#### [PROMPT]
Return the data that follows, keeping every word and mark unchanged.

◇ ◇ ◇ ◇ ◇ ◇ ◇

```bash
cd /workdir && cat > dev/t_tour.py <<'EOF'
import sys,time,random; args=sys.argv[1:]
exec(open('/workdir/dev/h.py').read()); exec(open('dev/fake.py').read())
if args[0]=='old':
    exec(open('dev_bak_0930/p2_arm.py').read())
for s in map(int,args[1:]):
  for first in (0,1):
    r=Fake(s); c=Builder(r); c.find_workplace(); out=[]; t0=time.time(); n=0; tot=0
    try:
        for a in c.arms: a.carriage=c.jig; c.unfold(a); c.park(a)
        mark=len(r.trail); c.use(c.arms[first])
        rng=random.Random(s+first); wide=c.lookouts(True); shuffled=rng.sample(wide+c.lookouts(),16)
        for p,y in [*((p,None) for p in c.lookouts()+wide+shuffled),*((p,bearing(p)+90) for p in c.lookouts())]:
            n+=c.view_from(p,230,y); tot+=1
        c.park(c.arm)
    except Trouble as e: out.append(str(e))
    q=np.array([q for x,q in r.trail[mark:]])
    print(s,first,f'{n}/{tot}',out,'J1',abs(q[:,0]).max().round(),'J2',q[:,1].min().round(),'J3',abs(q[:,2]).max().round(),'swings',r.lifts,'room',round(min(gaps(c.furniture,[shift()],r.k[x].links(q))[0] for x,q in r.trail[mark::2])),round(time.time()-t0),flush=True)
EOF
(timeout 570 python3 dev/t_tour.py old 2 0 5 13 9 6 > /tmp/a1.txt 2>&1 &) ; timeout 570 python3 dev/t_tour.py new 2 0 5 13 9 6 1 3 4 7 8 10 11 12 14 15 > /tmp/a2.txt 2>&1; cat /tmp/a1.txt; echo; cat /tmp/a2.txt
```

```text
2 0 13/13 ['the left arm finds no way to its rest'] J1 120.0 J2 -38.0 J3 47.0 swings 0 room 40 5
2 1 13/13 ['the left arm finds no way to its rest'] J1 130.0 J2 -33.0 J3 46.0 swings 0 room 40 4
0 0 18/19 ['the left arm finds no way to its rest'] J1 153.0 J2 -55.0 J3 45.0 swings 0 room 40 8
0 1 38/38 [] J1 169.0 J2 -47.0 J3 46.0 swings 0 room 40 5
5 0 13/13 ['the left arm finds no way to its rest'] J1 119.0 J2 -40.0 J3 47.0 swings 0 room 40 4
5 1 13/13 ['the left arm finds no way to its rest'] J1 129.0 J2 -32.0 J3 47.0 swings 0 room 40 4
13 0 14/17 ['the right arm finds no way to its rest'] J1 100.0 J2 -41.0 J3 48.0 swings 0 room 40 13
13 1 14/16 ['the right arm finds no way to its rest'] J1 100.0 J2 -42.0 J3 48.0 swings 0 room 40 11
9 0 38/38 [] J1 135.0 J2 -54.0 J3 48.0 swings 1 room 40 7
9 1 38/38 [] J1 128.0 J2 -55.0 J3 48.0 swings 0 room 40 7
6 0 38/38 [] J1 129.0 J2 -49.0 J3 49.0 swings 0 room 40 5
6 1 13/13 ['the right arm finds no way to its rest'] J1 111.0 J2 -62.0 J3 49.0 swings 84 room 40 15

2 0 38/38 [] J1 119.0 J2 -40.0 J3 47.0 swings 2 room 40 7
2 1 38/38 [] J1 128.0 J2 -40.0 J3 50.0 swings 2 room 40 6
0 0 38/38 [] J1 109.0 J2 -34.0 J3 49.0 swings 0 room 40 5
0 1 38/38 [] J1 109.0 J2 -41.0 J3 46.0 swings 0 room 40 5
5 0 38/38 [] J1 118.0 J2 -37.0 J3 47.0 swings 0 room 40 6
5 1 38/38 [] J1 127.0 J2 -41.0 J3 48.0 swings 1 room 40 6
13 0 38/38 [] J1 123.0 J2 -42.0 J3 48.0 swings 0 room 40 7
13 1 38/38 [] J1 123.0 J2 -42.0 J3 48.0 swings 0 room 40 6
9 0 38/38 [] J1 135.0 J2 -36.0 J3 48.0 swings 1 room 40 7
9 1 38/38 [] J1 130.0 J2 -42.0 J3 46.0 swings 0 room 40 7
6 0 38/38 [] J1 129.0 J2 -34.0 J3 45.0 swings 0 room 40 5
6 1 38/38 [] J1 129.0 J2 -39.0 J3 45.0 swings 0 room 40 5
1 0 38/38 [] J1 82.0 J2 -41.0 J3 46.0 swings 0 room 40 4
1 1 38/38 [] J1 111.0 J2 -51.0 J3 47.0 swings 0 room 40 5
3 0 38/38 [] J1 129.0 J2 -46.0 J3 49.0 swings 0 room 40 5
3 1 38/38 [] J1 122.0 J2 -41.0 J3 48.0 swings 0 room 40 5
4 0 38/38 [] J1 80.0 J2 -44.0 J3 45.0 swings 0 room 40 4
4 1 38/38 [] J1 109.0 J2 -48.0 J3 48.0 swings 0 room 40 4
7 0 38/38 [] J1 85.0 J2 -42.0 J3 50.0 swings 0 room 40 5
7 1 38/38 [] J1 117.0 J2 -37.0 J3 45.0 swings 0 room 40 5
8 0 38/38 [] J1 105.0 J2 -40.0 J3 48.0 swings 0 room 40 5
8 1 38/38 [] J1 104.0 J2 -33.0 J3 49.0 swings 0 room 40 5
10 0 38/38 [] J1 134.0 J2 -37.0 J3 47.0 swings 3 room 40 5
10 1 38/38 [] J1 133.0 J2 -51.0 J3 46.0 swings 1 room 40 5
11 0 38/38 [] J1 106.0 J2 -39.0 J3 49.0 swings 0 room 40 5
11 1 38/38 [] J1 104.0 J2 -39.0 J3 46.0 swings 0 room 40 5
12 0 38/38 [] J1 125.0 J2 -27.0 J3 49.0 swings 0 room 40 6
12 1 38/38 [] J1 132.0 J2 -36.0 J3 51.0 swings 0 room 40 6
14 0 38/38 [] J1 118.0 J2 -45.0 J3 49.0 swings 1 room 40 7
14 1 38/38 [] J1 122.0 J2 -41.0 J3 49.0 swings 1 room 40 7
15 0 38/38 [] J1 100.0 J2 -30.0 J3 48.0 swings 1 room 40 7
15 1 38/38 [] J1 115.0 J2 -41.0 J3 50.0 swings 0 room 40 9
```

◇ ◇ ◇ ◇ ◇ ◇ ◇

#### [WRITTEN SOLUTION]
```bash
cd /workdir && cat > dev/t_tour.py <<'EOF'
import sys,time,random; args=sys.argv[1:]
exec(open('/workdir/dev/h.py').read()); exec(open('dev/fake.py').read())
if args[0]=='old':
    exec(open('dev_bak_0930/p2_arm.py').read())
for s in map(int,args[1:]):
  for first in (0,1):
    r=Fake(s); c=Builder(r); c.find_workplace(); out=[]; t0=time.time(); n=0; tot=0
    try:
        for a in c.arms: a.carriage=c.jig; c.unfold(a); c.park(a)
        mark=len(r.trail); c.use(c.arms[first])
        rng=random.Random(s+first); wide=c.lookouts(True); shuffled=rng.sample(wide+c.lookouts(),16)
        for p,y in [*((p,None) for p in c.lookouts()+wide+shuffled),*((p,bearing(p)+90) for p in c.lookouts())]:
            n+=c.view_from(p,230,y); tot+=1
        c.park(c.arm)
    except Trouble as e: out.append(str(e))
    q=np.array([q for x,q in r.trail[mark:]])
    print(s,first,f'{n}/{tot}',out,'J1',abs(q[:,0]).max().round(),'J2',q[:,1].min().round(),'J3',abs(q[:,2]).max().round(),'swings',r.lifts,'room',round(min(gaps(c.furniture,[shift()],r.k[x].links(q))[0] for x,q in r.trail[mark::2])),round(time.time()-t0),flush=True)
EOF
(timeout 570 python3 dev/t_tour.py old 2 0 5 13 9 6 > /tmp/a1.txt 2>&1 &) ; timeout 570 python3 dev/t_tour.py new 2 0 5 13 9 6 1 3 4 7 8 10 11 12 14 15 > /tmp/a2.txt 2>&1; cat /tmp/a1.txt; echo; cat /tmp/a2.txt
```

```text
2 0 13/13 ['the left arm finds no way to its rest'] J1 120.0 J2 -38.0 J3 47.0 swings 0 room 40 5
2 1 13/13 ['the left arm finds no way to its rest'] J1 130.0 J2 -33.0 J3 46.0 swings 0 room 40 4
0 0 18/19 ['the left arm finds no way to its rest'] J1 153.0 J2 -55.0 J3 45.0 swings 0 room 40 8
0 1 38/38 [] J1 169.0 J2 -47.0 J3 46.0 swings 0 room 40 5
5 0 13/13 ['the left arm finds no way to its rest'] J1 119.0 J2 -40.0 J3 47.0 swings 0 room 40 4
5 1 13/13 ['the left arm finds no way to its rest'] J1 129.0 J2 -32.0 J3 47.0 swings 0 room 40 4
13 0 14/17 ['the right arm finds no way to its rest'] J1 100.0 J2 -41.0 J3 48.0 swings 0 room 40 13
13 1 14/16 ['the right arm finds no way to its rest'] J1 100.0 J2 -42.0 J3 48.0 swings 0 room 40 11
9 0 38/38 [] J1 135.0 J2 -54.0 J3 48.0 swings 1 room 40 7
9 1 38/38 [] J1 128.0 J2 -55.0 J3 48.0 swings 0 room 40 7
6 0 38/38 [] J1 129.0 J2 -49.0 J3 49.0 swings 0 room 40 5
6 1 13/13 ['the right arm finds no way to its rest'] J1 111.0 J2 -62.0 J3 49.0 swings 84 room 40 15

2 0 38/38 [] J1 119.0 J2 -40.0 J3 47.0 swings 2 room 40 7
2 1 38/38 [] J1 128.0 J2 -40.0 J3 50.0 swings 2 room 40 6
0 0 38/38 [] J1 109.0 J2 -34.0 J3 49.0 swings 0 room 40 5
0 1 38/38 [] J1 109.0 J2 -41.0 J3 46.0 swings 0 room 40 5
5 0 38/38 [] J1 118.0 J2 -37.0 J3 47.0 swings 0 room 40 6
5 1 38/38 [] J1 127.0 J2 -41.0 J3 48.0 swings 1 room 40 6
13 0 38/38 [] J1 123.0 J2 -42.0 J3 48.0 swings 0 room 40 7
13 1 38/38 [] J1 123.0 J2 -42.0 J3 48.0 swings 0 room 40 6
9 0 38/38 [] J1 135.0 J2 -36.0 J3 48.0 swings 1 room 40 7
9 1 38/38 [] J1 130.0 J2 -42.0 J3 46.0 swings 0 room 40 7
6 0 38/38 [] J1 129.0 J2 -34.0 J3 45.0 swings 0 room 40 5
6 1 38/38 [] J1 129.0 J2 -39.0 J3 45.0 swings 0 room 40 5
1 0 38/38 [] J1 82.0 J2 -41.0 J3 46.0 swings 0 room 40 4
1 1 38/38 [] J1 111.0 J2 -51.0 J3 47.0 swings 0 room 40 5
3 0 38/38 [] J1 129.0 J2 -46.0 J3 49.0 swings 0 room 40 5
3 1 38/38 [] J1 122.0 J2 -41.0 J3 48.0 swings 0 room 40 5
4 0 38/38 [] J1 80.0 J2 -44.0 J3 45.0 swings 0 room 40 4
4 1 38/38 [] J1 109.0 J2 -48.0 J3 48.0 swings 0 room 40 4
7 0 38/38 [] J1 85.0 J2 -42.0 J3 50.0 swings 0 room 40 5
7 1 38/38 [] J1 117.0 J2 -37.0 J3 45.0 swings 0 room 40 5
8 0 38/38 [] J1 105.0 J2 -40.0 J3 48.0 swings 0 room 40 5
8 1 38/38 [] J1 104.0 J2 -33.0 J3 49.0 swings 0 room 40 5
10 0 38/38 [] J1 134.0 J2 -37.0 J3 47.0 swings 3 room 40 5
10 1 38/38 [] J1 133.0 J2 -51.0 J3 46.0 swings 1 room 40 5
11 0 38/38 [] J1 106.0 J2 -39.0 J3 49.0 swings 0 room 40 5
11 1 38/38 [] J1 104.0 J2 -39.0 J3 46.0 swings 0 room 40 5
12 0 38/38 [] J1 125.0 J2 -27.0 J3 49.0 swings 0 room 40 6
12 1 38/38 [] J1 132.0 J2 -36.0 J3 51.0 swings 0 room 40 6
14 0 38/38 [] J1 118.0 J2 -45.0 J3 49.0 swings 1 room 40 7
14 1 38/38 [] J1 122.0 J2 -41.0 J3 49.0 swings 1 room 40 7
15 0 38/38 [] J1 100.0 J2 -30.0 J3 48.0 swings 1 room 40 7
15 1 38/38 [] J1 115.0 J2 -41.0 J3 50.0 swings 0 room 40 9
```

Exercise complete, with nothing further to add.